Jake sat up slowly, feeling the ground beneath him, and looked around.

A dead, desolate wasteland stretching in every direction as far as he could see.

…I'm in fucking Hell.

And then, something caught his attention.

In front of him, a few hundred meters away, a structure rose.

No, "structure" was an understatement.

It was a colossal building, a tower of black metal and dark glass rising in the distance. And from its base, there was a line.
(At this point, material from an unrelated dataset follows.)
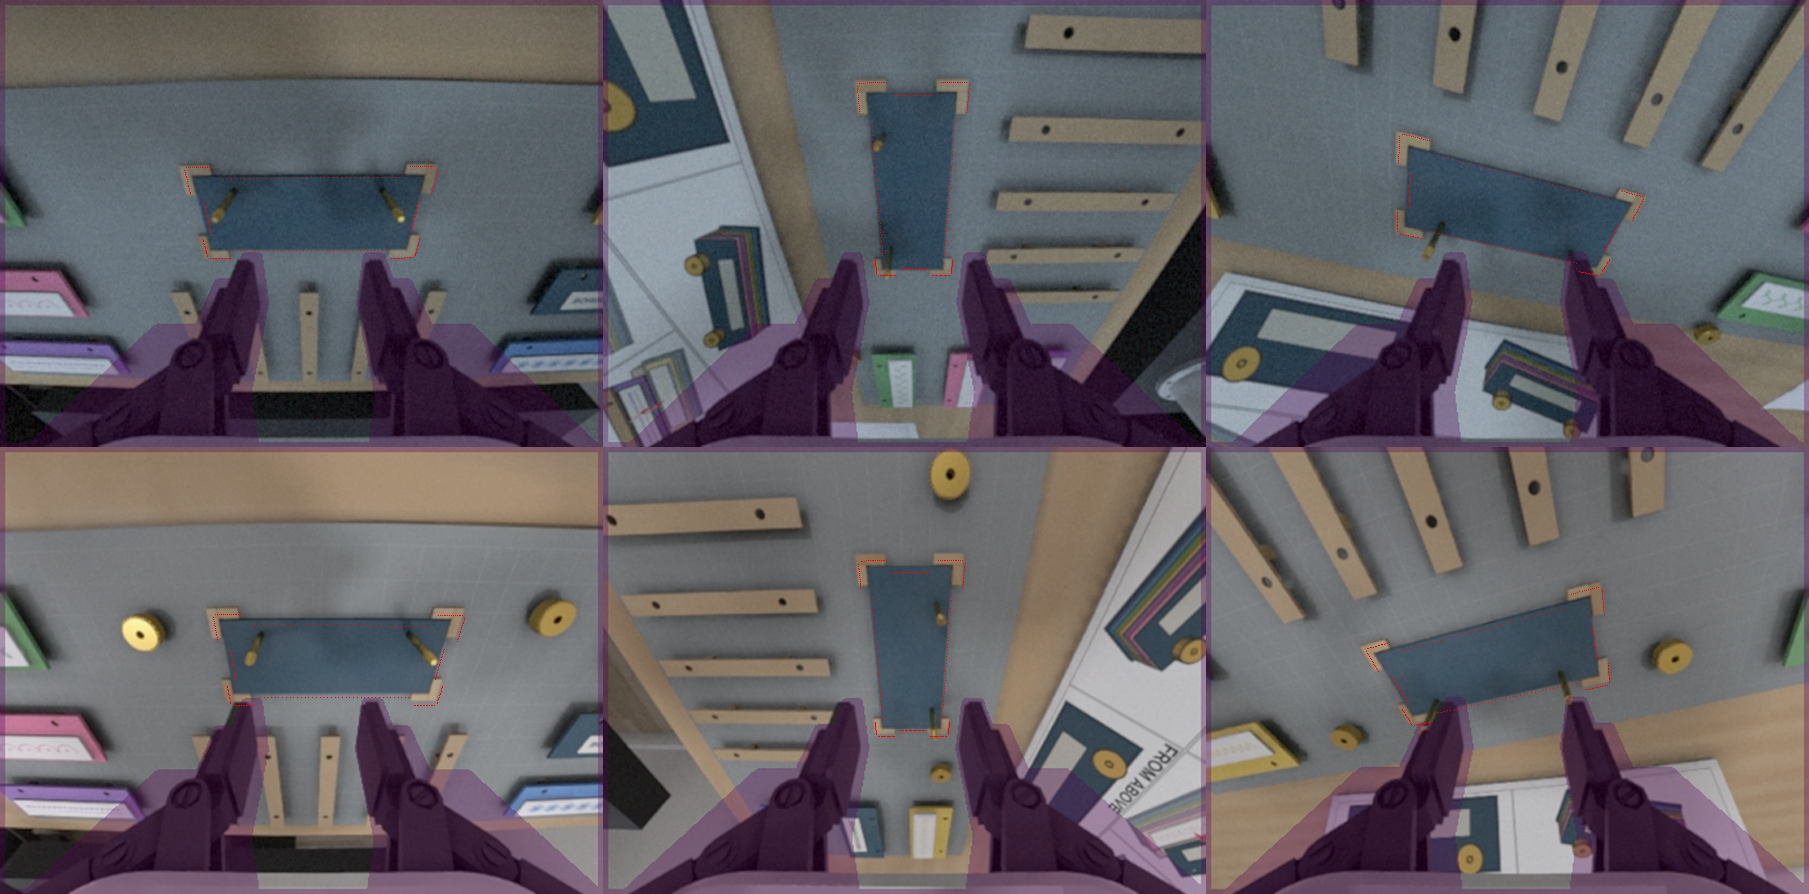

A huge line of figures of every imaginable shape and size.

Some looked human, others were creatures he couldn't even begin to describe.

Jake got to his feet and watched the scene with a mix of disbelief and resignation.

Countless people to enter a giant building in the middle of nowhere.

Yup... I'm definitely in Hell.

Jake walked toward the colossal building with the same energy someone walks toward the tax office on a Monday morning.

Meaning, he wanted to be anywhere else.

From far away, the line already looked long, but up close it was ridiculous.

Endless figures formed in a line from the building's main entrance and disappearing into the dead wasteland as far as the eye could see.

Jake stopped for a moment to observe them.

There was everything.

A guy with the body of a giant lizard wearing what looked like an office suit three sizes too small. An amorphous mass of something like purple gelatin leaving a slimy trail on the ground.

A being that was basically a pair of legs with eyes walking in circles. A woman with completely blue skin and four arms, using two of them to fold her arms and the other two to scratch her head at the same time.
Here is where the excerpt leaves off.